Inflation in the euro zone had recently fallen slightly due to lower energy prices, to 8.5 percent in January.

It was still a long way from the ECB's target of 2 percent.

In addition, the so-called core inflation, the rise in prices without strongly fluctuating prices such as those for energy and food, remained at 5.2 percent.

This is the highest level since the introduction of the euro.

Even if energy and food prices continue to cause inflation to fall somewhat, the last few percentage points in particular could become more difficult to combat.

The first signs of political resistance to higher interest rates came from Italy.

However, ECB Executive Board member Isabel Schnabel said: "We have to endure that - that's exactly why central banks are independent."

ECB dares bigger step than Fed

The interest rate hike by the ECB affects all three key interest rates: the main refinancing rate is now 3 percent.

This is the interest rate at which banks can borrow money for a week against collateral from the ECB.

The so-called deposit rate - the interest that banks get for deposits at the ECB and which, at least from their point of view, is the most important key rate at the moment - rises to 2.5 percent.

This was negative until last year.

In addition, the top refinancing rate, at which banks can secure overnight liquidity from the central bank, climbs to 3.25 percent.

This time, the ECB is hitting harder than the American Federal Reserve (Fed), which announced on Wednesday that it was only raising interest rates by 0.25 percentage points.

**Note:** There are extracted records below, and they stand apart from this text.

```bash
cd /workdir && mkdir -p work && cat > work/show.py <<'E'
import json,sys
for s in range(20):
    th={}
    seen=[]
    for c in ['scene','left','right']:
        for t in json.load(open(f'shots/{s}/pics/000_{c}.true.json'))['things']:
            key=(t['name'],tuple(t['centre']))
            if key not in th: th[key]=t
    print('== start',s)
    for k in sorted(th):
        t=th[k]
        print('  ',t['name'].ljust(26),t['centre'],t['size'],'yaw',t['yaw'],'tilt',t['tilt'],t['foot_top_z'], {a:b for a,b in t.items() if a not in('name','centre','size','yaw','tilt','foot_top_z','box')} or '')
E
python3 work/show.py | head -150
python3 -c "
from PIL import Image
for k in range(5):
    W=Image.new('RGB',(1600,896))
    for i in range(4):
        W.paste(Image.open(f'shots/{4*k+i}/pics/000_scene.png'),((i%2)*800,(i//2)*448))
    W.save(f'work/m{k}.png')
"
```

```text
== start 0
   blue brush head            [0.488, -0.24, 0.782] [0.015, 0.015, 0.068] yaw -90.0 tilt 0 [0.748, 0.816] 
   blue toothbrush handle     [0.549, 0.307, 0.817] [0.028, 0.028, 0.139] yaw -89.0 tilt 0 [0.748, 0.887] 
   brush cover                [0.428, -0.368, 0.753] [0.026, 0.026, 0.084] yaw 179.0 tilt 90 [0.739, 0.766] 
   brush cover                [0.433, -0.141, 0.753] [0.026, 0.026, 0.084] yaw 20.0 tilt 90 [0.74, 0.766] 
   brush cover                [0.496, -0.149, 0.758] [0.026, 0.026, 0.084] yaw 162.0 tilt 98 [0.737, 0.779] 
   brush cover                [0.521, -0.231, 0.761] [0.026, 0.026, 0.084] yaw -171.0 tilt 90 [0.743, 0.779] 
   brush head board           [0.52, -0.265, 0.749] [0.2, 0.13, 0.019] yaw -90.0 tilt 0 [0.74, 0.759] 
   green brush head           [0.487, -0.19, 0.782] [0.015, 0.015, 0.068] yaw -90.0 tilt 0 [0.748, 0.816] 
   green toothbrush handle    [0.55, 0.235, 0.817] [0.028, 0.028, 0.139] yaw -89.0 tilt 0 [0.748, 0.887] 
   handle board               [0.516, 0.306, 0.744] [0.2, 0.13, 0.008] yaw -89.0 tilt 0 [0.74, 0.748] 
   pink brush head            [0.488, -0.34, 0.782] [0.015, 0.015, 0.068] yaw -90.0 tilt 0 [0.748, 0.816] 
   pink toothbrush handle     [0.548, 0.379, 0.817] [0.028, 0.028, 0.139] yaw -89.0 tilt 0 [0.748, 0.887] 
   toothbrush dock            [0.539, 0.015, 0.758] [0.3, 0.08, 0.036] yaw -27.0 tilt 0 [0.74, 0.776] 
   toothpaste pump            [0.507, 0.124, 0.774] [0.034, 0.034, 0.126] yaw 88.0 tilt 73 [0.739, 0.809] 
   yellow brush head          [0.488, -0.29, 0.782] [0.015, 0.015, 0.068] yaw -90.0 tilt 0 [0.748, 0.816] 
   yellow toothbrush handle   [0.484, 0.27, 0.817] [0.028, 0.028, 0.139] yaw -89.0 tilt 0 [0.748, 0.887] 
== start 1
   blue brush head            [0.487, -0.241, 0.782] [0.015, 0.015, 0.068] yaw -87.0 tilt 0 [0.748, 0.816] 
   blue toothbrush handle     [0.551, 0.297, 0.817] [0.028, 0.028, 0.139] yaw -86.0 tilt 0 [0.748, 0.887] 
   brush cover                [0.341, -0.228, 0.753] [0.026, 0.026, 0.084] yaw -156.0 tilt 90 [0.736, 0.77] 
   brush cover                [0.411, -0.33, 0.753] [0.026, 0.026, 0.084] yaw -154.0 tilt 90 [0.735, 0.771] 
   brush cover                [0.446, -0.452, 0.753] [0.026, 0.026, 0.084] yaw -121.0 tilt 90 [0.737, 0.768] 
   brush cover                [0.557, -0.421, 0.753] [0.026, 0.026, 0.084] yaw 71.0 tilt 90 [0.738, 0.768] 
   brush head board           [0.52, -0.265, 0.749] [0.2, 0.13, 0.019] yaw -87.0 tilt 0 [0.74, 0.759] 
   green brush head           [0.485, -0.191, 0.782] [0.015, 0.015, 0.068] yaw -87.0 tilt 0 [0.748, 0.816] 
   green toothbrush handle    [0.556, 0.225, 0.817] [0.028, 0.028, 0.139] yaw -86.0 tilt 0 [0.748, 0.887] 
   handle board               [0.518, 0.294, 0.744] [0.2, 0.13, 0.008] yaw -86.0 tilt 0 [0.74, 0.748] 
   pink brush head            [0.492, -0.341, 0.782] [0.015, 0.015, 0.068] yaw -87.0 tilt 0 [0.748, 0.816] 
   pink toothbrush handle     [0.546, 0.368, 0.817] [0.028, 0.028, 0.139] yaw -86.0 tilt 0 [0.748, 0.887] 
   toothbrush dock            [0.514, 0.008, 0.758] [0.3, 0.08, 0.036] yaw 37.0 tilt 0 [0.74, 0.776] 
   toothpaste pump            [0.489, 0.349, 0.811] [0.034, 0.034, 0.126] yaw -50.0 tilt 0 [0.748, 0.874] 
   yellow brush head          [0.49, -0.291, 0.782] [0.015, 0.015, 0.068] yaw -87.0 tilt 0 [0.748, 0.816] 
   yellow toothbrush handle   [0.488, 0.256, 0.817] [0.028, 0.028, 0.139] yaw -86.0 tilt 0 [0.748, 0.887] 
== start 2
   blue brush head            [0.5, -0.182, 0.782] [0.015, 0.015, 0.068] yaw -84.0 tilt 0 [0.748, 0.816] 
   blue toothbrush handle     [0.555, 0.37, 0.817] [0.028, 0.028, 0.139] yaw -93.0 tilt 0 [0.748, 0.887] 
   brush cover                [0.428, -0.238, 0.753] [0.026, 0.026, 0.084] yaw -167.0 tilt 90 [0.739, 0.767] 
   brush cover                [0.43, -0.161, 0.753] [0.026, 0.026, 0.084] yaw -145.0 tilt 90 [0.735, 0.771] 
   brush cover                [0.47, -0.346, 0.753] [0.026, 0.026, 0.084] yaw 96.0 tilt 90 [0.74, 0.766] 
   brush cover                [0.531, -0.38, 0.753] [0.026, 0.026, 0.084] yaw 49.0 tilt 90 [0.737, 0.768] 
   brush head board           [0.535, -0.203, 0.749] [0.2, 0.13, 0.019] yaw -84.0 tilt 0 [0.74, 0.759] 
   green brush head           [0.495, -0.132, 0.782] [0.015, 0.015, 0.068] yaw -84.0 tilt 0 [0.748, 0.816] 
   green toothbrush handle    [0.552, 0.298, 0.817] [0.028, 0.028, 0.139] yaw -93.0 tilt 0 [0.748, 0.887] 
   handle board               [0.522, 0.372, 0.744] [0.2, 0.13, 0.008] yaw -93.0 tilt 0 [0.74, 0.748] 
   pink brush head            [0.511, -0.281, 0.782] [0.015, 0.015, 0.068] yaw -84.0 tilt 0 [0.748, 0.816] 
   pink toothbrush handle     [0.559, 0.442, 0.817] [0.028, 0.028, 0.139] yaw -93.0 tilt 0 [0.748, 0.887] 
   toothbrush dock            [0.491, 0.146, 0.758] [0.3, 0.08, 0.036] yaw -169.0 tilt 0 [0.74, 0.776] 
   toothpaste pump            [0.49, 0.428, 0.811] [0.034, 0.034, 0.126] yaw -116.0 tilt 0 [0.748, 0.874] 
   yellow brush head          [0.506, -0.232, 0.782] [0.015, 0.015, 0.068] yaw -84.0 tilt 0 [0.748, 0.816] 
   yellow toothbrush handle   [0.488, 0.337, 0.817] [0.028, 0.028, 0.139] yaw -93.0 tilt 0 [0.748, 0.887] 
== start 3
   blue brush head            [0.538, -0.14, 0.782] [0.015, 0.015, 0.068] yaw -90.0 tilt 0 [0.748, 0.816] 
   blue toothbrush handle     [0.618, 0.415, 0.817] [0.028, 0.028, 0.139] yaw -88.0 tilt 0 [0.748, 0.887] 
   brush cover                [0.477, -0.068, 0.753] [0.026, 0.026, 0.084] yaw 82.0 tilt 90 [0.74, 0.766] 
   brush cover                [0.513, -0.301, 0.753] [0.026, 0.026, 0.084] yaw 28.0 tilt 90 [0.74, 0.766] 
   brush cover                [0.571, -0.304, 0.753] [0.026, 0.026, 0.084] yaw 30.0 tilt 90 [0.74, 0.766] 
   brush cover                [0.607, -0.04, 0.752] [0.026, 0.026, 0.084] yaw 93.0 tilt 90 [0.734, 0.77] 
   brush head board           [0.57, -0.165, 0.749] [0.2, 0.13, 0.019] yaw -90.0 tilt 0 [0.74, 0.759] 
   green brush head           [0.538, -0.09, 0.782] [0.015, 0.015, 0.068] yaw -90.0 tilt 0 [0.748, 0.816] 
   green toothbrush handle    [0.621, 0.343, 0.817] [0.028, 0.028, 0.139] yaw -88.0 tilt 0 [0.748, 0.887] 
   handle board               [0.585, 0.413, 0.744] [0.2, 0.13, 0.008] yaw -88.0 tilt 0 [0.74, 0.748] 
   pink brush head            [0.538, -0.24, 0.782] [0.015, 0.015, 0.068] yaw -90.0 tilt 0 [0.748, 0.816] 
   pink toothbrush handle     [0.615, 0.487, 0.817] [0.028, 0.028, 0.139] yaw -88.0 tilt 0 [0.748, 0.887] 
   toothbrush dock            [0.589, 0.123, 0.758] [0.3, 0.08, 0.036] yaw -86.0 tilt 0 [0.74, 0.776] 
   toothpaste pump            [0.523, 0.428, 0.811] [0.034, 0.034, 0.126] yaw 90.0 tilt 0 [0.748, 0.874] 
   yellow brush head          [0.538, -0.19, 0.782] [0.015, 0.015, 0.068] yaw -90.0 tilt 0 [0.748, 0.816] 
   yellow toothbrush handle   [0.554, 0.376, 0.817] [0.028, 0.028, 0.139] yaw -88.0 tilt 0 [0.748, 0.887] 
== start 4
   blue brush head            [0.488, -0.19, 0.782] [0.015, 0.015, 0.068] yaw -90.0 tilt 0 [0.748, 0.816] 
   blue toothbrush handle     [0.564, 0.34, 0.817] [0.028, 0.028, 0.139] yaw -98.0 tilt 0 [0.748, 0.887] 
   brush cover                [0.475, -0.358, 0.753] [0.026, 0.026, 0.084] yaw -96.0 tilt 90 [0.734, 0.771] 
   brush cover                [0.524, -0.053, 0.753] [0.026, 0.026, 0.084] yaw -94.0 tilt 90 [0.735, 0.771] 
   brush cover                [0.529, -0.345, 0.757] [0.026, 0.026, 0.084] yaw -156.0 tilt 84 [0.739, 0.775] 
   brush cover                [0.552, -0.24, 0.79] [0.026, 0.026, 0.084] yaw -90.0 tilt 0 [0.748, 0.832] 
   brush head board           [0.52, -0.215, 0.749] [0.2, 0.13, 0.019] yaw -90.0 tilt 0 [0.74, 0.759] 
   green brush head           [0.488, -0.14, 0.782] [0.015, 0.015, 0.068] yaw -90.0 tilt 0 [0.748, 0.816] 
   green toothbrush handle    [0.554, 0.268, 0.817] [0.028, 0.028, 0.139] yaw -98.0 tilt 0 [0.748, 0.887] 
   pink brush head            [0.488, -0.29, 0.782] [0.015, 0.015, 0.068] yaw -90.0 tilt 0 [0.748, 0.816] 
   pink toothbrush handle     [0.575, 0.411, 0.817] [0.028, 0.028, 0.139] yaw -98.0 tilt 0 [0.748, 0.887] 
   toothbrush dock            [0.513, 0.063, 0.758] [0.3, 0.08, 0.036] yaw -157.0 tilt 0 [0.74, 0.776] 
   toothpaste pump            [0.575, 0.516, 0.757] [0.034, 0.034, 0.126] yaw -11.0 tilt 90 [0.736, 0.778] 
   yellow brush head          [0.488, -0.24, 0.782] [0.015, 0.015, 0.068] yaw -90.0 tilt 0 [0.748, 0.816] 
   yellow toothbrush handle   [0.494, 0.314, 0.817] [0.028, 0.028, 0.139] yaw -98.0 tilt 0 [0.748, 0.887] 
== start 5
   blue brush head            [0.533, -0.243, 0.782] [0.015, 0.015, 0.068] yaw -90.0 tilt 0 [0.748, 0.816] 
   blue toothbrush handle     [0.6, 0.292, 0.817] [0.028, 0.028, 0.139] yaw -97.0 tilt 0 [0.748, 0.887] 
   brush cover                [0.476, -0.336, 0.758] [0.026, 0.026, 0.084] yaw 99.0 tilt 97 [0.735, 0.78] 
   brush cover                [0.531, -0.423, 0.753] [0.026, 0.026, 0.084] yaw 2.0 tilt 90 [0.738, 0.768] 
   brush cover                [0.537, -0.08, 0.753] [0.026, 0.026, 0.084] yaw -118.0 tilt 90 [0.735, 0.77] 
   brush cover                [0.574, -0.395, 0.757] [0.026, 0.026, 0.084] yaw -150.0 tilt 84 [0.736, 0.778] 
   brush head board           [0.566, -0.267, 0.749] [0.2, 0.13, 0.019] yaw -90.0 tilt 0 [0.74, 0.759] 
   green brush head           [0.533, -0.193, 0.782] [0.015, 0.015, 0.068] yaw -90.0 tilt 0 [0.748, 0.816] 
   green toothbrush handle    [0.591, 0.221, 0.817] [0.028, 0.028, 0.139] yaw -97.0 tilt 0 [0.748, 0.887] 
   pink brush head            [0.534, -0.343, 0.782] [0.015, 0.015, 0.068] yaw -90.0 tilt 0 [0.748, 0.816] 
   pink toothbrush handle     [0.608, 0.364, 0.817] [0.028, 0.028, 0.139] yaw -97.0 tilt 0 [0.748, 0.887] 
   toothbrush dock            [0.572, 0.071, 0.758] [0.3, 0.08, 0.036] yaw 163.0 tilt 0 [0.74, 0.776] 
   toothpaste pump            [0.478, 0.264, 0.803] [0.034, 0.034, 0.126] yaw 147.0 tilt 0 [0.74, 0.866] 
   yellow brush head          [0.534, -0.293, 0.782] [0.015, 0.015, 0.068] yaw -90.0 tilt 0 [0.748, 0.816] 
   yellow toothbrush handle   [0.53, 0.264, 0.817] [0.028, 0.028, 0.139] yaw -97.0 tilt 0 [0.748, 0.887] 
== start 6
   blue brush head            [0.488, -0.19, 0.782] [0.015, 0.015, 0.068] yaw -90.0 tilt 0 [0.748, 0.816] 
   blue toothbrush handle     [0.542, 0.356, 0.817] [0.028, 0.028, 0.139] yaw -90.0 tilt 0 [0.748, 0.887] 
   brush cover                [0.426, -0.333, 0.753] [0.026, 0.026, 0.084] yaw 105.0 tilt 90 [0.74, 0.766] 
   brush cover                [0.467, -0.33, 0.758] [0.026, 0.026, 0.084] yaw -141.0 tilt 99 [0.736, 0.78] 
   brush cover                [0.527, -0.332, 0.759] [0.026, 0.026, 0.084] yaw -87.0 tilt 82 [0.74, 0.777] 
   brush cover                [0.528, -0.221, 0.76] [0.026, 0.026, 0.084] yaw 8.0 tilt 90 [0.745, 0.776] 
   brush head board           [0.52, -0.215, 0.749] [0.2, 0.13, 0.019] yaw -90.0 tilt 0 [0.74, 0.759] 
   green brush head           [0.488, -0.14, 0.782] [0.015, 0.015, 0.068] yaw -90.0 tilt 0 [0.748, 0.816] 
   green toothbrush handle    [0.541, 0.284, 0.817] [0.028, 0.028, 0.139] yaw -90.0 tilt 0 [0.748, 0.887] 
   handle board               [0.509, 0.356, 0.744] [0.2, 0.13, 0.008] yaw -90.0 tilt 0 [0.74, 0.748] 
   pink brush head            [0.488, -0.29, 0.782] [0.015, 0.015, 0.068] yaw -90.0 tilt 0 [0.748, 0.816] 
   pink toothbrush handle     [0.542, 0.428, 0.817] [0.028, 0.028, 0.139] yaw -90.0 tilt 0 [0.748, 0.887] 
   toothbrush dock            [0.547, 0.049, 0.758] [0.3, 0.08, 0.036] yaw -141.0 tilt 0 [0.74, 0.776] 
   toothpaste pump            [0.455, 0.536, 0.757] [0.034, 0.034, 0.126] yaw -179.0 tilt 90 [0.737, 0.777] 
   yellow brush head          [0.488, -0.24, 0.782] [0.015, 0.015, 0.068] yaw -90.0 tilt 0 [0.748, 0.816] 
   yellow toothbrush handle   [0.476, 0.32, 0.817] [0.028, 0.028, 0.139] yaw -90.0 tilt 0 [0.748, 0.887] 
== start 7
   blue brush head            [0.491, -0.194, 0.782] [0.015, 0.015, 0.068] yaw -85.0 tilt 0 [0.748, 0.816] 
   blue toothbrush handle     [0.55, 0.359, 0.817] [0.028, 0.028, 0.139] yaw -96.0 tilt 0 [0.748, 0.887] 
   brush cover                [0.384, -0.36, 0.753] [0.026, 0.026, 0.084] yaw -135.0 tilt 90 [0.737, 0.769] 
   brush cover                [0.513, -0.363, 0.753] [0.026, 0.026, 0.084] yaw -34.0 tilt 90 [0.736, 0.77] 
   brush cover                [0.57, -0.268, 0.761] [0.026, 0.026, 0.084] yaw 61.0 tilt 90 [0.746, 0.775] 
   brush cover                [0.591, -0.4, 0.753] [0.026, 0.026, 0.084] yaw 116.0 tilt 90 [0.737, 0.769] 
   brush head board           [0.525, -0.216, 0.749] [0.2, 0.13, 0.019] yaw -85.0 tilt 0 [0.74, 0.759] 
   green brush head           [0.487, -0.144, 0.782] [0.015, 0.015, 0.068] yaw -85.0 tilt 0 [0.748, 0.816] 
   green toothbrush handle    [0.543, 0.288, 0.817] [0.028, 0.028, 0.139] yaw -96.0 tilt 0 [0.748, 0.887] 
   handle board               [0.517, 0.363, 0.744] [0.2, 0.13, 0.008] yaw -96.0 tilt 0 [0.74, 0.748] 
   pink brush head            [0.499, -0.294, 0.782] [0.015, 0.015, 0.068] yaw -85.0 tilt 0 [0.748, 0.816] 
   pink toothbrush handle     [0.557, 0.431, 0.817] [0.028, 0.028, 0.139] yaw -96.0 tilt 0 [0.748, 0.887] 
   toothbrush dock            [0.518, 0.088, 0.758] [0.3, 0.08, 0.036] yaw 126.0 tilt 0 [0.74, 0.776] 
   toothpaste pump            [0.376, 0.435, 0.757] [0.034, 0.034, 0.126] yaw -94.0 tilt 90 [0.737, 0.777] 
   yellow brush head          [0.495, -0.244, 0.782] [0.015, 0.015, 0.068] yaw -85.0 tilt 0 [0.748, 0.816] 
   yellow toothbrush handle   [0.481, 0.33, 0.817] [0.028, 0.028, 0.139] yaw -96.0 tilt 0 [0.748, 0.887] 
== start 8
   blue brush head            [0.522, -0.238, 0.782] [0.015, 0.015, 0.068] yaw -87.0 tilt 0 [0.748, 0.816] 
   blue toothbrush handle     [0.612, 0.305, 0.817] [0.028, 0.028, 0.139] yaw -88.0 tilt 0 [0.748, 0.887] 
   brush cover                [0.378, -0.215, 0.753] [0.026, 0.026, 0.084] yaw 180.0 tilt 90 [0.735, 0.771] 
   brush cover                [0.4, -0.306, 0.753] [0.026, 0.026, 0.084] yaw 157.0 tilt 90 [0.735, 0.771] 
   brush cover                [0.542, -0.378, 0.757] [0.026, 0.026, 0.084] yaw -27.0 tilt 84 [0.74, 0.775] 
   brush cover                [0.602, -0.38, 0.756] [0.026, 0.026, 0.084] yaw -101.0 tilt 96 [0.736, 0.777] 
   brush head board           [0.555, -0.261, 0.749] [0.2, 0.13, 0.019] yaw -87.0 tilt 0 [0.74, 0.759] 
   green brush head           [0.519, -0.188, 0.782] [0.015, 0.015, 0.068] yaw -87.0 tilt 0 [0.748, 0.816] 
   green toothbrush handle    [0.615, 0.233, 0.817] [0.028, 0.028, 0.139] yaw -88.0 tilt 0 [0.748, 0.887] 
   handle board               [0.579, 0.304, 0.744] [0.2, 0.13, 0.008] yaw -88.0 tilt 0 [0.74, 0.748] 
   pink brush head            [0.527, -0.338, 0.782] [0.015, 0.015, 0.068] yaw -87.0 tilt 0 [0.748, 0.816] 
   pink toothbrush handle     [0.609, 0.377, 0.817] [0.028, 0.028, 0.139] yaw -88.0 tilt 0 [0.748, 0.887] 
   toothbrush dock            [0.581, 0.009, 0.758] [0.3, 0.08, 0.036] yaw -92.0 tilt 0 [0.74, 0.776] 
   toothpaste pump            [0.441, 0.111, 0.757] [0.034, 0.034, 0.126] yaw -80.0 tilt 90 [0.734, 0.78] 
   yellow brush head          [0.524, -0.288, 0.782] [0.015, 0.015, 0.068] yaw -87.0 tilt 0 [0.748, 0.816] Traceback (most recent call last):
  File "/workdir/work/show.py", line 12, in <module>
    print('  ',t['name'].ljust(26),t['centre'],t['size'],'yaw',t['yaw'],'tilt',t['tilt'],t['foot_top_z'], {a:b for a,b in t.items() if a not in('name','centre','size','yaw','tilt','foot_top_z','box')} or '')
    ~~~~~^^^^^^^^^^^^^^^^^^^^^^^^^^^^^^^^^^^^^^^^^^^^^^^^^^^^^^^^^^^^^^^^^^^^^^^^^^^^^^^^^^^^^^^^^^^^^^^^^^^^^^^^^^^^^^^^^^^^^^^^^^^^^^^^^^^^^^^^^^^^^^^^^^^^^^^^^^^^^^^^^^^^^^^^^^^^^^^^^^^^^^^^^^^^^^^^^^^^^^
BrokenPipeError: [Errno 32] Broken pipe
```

The American central bank had so far reacted faster and more strongly to the inflation, which, however, had already risen in the United States.

Apparently she's fading earlier now too.

Even verbally, the Fed and the ECB now differ significantly.

"The ECB is still in the middle of an inflationary war, while the Fed can slowly prepare a truce," said Karsten Junius, economist at Bank J. Safra Sarasin.

How often the ECB will raise interest rates is a matter of debate among economists.

Jari Stehn, the chief European economist at the investment bank Goldman Sachs, predicts a further interest rate hike by the ECB by 0.5 percentage points in March - and a last interest rate hike in May by 0.25 percentage points.

But there are also other predictions.

On Thursday, the ECB itself announced another rate hike of 0.5 percentage points in March.

On the other hand, there was already speculation on the financial markets that the central bank could lower interest rates again in the second half of the year.

However, ECB President Lagarde rejected this expectation at the World Economic Forum in Davos.

Interest rates are also likely to rise further for consumers

For consumers, the turnaround in interest rates last year brought significantly higher interest rates on loans and slightly higher interest rates on savings.

The credit broker Interhyp is now expecting construction interest rates to continue to fluctuate considerably and interest rates between 3 and 4 percent for construction loans with a fixed interest rate of ten years.

The first banks are now offering 2 percent interest per year for call money.

Horst Biallo from the consumer platform of the same name expects the ECB interest rate hikes in February and March to give overnight interest rates another “boost”: “We expect to see a peak of three before the decimal point for overnight interest rates by spring.”

While conventional banks are still somewhat reluctant to pass on the rising ECB interest rates to savers, new competitors see this as an opportunity.

The so-called neo-brokers, who actually recommend ETFs and savings plans to their customers for investing, are currently advertising relatively high overnight interest rates on their clearing accounts for the depot.

C24, the comparatively new bank of the Internet comparison platform Check24, wants to win customers with 2 percent interest on current account balances for a limited time and for amounts up to 50,000 euros.